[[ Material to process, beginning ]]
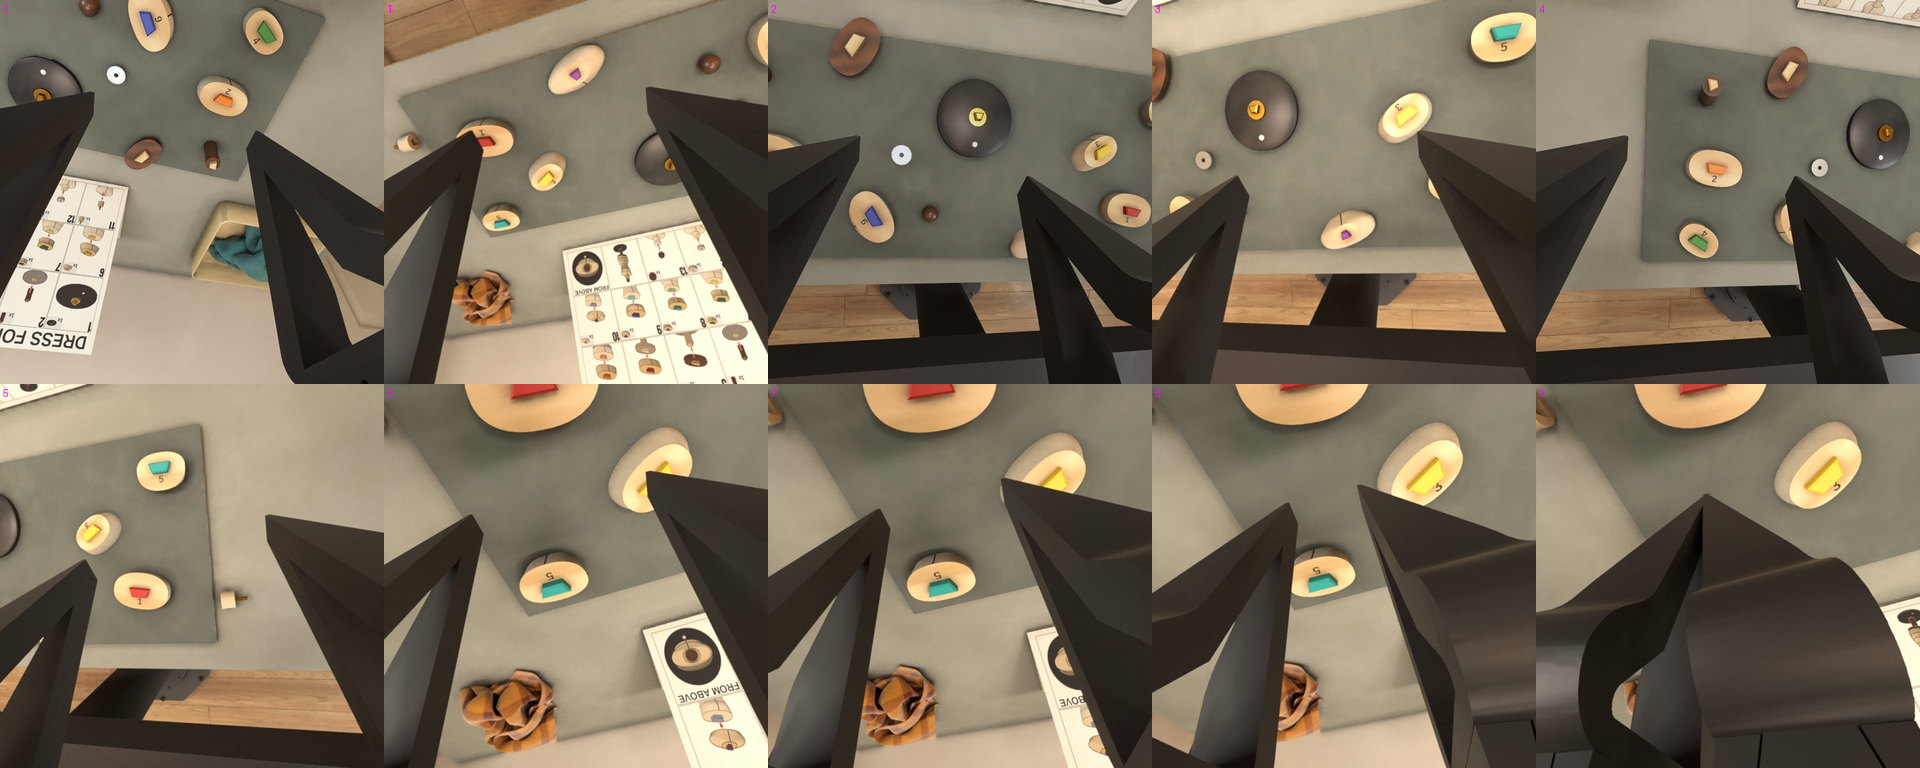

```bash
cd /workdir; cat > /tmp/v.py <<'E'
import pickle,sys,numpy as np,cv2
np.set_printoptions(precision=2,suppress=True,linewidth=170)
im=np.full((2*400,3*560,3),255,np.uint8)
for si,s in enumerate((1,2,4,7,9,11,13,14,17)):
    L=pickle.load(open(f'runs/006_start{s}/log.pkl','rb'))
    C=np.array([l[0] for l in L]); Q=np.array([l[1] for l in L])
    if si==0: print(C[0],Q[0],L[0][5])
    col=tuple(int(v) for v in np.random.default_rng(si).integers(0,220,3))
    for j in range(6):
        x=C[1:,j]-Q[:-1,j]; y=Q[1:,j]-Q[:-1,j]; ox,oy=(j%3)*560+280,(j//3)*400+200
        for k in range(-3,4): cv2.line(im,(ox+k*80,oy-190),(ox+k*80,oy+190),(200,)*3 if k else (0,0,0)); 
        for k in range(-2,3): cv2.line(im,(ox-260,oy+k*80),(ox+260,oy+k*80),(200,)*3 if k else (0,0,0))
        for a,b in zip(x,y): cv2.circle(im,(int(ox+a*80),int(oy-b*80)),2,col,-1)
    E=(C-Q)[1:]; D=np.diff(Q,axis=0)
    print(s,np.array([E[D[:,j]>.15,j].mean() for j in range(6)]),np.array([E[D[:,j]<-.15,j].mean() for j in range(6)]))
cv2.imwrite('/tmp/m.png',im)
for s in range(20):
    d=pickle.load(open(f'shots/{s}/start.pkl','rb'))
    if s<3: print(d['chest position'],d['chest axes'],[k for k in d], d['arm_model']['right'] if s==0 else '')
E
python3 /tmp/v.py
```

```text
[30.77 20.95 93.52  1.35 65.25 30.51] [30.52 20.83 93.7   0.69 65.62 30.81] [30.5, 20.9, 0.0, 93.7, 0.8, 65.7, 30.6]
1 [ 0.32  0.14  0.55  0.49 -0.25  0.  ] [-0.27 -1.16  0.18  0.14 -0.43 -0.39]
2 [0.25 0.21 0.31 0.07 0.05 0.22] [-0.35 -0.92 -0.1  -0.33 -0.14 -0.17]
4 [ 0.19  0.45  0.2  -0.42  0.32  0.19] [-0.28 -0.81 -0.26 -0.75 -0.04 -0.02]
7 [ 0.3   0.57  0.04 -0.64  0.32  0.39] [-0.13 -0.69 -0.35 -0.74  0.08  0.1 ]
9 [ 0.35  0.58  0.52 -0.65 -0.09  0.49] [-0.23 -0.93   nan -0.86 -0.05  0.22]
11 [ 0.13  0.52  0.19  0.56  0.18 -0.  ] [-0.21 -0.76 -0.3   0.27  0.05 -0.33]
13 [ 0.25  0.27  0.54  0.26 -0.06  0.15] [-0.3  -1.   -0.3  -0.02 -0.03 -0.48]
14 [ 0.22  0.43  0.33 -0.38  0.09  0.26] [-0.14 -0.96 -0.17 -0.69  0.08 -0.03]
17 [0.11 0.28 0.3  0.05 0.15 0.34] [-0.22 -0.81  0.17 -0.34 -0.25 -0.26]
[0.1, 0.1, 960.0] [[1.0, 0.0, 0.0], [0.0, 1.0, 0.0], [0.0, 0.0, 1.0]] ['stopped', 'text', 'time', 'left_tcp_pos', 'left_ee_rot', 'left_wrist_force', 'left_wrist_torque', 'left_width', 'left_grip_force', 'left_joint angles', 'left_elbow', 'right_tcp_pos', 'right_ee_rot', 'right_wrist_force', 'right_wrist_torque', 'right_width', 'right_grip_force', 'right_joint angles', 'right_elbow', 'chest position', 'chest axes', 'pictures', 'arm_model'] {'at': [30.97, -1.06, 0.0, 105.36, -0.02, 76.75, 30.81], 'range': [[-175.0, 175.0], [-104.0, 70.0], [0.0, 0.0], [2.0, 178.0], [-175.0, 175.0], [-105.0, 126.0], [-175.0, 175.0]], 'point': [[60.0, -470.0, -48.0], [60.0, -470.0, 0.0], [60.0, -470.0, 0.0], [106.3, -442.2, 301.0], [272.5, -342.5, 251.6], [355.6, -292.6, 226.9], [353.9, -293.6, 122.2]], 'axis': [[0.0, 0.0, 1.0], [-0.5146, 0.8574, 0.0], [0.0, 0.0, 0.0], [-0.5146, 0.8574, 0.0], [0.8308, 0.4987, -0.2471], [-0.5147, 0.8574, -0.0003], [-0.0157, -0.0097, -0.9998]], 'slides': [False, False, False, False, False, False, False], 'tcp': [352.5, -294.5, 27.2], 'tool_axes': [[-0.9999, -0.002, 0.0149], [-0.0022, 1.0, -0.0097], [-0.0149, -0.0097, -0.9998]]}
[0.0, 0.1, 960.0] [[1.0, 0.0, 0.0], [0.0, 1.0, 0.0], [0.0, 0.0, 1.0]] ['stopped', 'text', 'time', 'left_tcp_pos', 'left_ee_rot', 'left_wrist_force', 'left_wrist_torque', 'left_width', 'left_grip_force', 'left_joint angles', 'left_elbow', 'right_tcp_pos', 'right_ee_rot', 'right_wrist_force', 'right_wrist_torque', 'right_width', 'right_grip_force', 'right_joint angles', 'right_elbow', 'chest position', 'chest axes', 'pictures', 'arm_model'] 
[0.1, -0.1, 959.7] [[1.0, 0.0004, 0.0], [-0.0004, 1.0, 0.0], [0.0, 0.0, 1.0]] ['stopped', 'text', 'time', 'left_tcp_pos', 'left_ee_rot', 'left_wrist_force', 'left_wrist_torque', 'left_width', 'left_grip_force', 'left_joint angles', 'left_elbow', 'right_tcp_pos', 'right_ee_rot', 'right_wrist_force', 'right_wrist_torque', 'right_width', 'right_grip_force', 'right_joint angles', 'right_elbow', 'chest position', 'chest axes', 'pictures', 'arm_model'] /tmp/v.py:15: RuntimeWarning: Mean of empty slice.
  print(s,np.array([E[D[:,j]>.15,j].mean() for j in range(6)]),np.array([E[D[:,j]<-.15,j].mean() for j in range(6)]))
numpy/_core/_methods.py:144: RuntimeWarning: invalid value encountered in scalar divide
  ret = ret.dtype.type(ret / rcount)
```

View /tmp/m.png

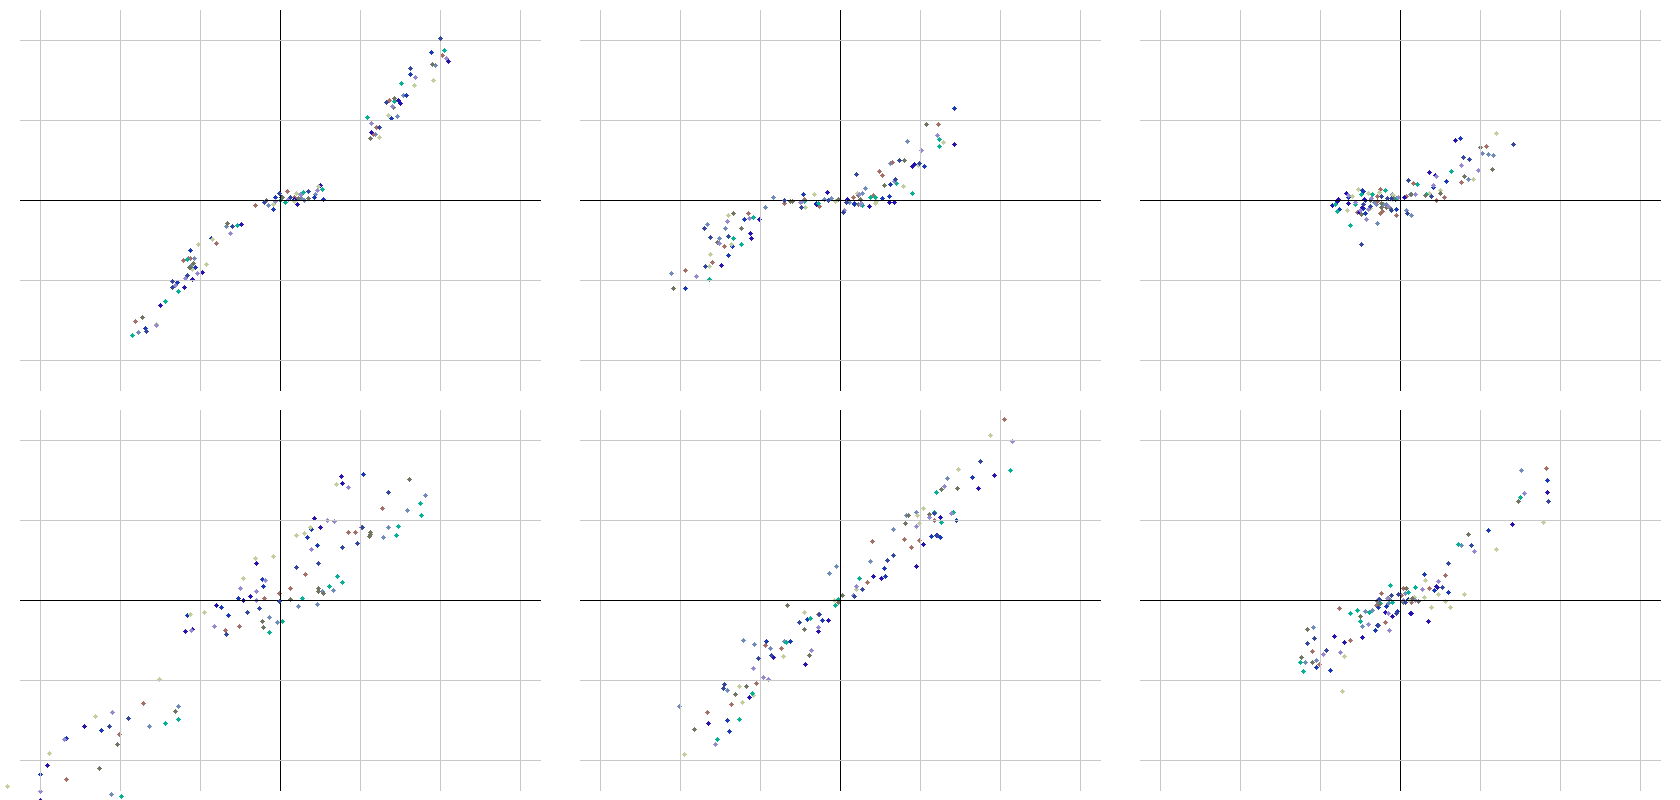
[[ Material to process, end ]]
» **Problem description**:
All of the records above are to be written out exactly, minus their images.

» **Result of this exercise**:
```bash
cd /workdir; cat > /tmp/v.py <<'E'
import pickle,sys,numpy as np,cv2
np.set_printoptions(precision=2,suppress=True,linewidth=170)
im=np.full((2*400,3*560,3),255,np.uint8)
for si,s in enumerate((1,2,4,7,9,11,13,14,17)):
    L=pickle.load(open(f'runs/006_start{s}/log.pkl','rb'))
    C=np.array([l[0] for l in L]); Q=np.array([l[1] for l in L])
    if si==0: print(C[0],Q[0],L[0][5])
    col=tuple(int(v) for v in np.random.default_rng(si).integers(0,220,3))
    for j in range(6):
        x=C[1:,j]-Q[:-1,j]; y=Q[1:,j]-Q[:-1,j]; ox,oy=(j%3)*560+280,(j//3)*400+200
        for k in range(-3,4): cv2.line(im,(ox+k*80,oy-190),(ox+k*80,oy+190),(200,)*3 if k else (0,0,0)); 
        for k in range(-2,3): cv2.line(im,(ox-260,oy+k*80),(ox+260,oy+k*80),(200,)*3 if k else (0,0,0))
        for a,b in zip(x,y): cv2.circle(im,(int(ox+a*80),int(oy-b*80)),2,col,-1)
    E=(C-Q)[1:]; D=np.diff(Q,axis=0)
    print(s,np.array([E[D[:,j]>.15,j].mean() for j in range(6)]),np.array([E[D[:,j]<-.15,j].mean() for j in range(6)]))
cv2.imwrite('/tmp/m.png',im)
for s in range(20):
    d=pickle.load(open(f'shots/{s}/start.pkl','rb'))
    if s<3: print(d['chest position'],d['chest axes'],[k for k in d], d['arm_model']['right'] if s==0 else '')
E
python3 /tmp/v.py
```

```text
[30.77 20.95 93.52  1.35 65.25 30.51] [30.52 20.83 93.7   0.69 65.62 30.81] [30.5, 20.9, 0.0, 93.7, 0.8, 65.7, 30.6]
1 [ 0.32  0.14  0.55  0.49 -0.25  0.  ] [-0.27 -1.16  0.18  0.14 -0.43 -0.39]
2 [0.25 0.21 0.31 0.07 0.05 0.22] [-0.35 -0.92 -0.1  -0.33 -0.14 -0.17]
4 [ 0.19  0.45  0.2  -0.42  0.32  0.19] [-0.28 -0.81 -0.26 -0.75 -0.04 -0.02]
7 [ 0.3   0.57  0.04 -0.64  0.32  0.39] [-0.13 -0.69 -0.35 -0.74  0.08  0.1 ]
9 [ 0.35  0.58  0.52 -0.65 -0.09  0.49] [-0.23 -0.93   nan -0.86 -0.05  0.22]
11 [ 0.13  0.52  0.19  0.56  0.18 -0.  ] [-0.21 -0.76 -0.3   0.27  0.05 -0.33]
13 [ 0.25  0.27  0.54  0.26 -0.06  0.15] [-0.3  -1.   -0.3  -0.02 -0.03 -0.48]
14 [ 0.22  0.43  0.33 -0.38  0.09  0.26] [-0.14 -0.96 -0.17 -0.69  0.08 -0.03]
17 [0.11 0.28 0.3  0.05 0.15 0.34] [-0.22 -0.81  0.17 -0.34 -0.25 -0.26]
[0.1, 0.1, 960.0] [[1.0, 0.0, 0.0], [0.0, 1.0, 0.0], [0.0, 0.0, 1.0]] ['stopped', 'text', 'time', 'left_tcp_pos', 'left_ee_rot', 'left_wrist_force', 'left_wrist_torque', 'left_width', 'left_grip_force', 'left_joint angles', 'left_elbow', 'right_tcp_pos', 'right_ee_rot', 'right_wrist_force', 'right_wrist_torque', 'right_width', 'right_grip_force', 'right_joint angles', 'right_elbow', 'chest position', 'chest axes', 'pictures', 'arm_model'] {'at': [30.97, -1.06, 0.0, 105.36, -0.02, 76.75, 30.81], 'range': [[-175.0, 175.0], [-104.0, 70.0], [0.0, 0.0], [2.0, 178.0], [-175.0, 175.0], [-105.0, 126.0], [-175.0, 175.0]], 'point': [[60.0, -470.0, -48.0], [60.0, -470.0, 0.0], [60.0, -470.0, 0.0], [106.3, -442.2, 301.0], [272.5, -342.5, 251.6], [355.6, -292.6, 226.9], [353.9, -293.6, 122.2]], 'axis': [[0.0, 0.0, 1.0], [-0.5146, 0.8574, 0.0], [0.0, 0.0, 0.0], [-0.5146, 0.8574, 0.0], [0.8308, 0.4987, -0.2471], [-0.5147, 0.8574, -0.0003], [-0.0157, -0.0097, -0.9998]], 'slides': [False, False, False, False, False, False, False], 'tcp': [352.5, -294.5, 27.2], 'tool_axes': [[-0.9999, -0.002, 0.0149], [-0.0022, 1.0, -0.0097], [-0.0149, -0.0097, -0.9998]]}
[0.0, 0.1, 960.0] [[1.0, 0.0, 0.0], [0.0, 1.0, 0.0], [0.0, 0.0, 1.0]] ['stopped', 'text', 'time', 'left_tcp_pos', 'left_ee_rot', 'left_wrist_force', 'left_wrist_torque', 'left_width', 'left_grip_force', 'left_joint angles', 'left_elbow', 'right_tcp_pos', 'right_ee_rot', 'right_wrist_force', 'right_wrist_torque', 'right_width', 'right_grip_force', 'right_joint angles', 'right_elbow', 'chest position', 'chest axes', 'pictures', 'arm_model'] 
[0.1, -0.1, 959.7] [[1.0, 0.0004, 0.0], [-0.0004, 1.0, 0.0], [0.0, 0.0, 1.0]] ['stopped', 'text', 'time', 'left_tcp_pos', 'left_ee_rot', 'left_wrist_force', 'left_wrist_torque', 'left_width', 'left_grip_force', 'left_joint angles', 'left_elbow', 'right_tcp_pos', 'right_ee_rot', 'right_wrist_force', 'right_wrist_torque', 'right_width', 'right_grip_force', 'right_joint angles', 'right_elbow', 'chest position', 'chest axes', 'pictures', 'arm_model'] /tmp/v.py:15: RuntimeWarning: Mean of empty slice.
  print(s,np.array([E[D[:,j]>.15,j].mean() for j in range(6)]),np.array([E[D[:,j]<-.15,j].mean() for j in range(6)]))
numpy/_core/_methods.py:144: RuntimeWarning: invalid value encountered in scalar divide
  ret = ret.dtype.type(ret / rcount)
```

View /tmp/m.png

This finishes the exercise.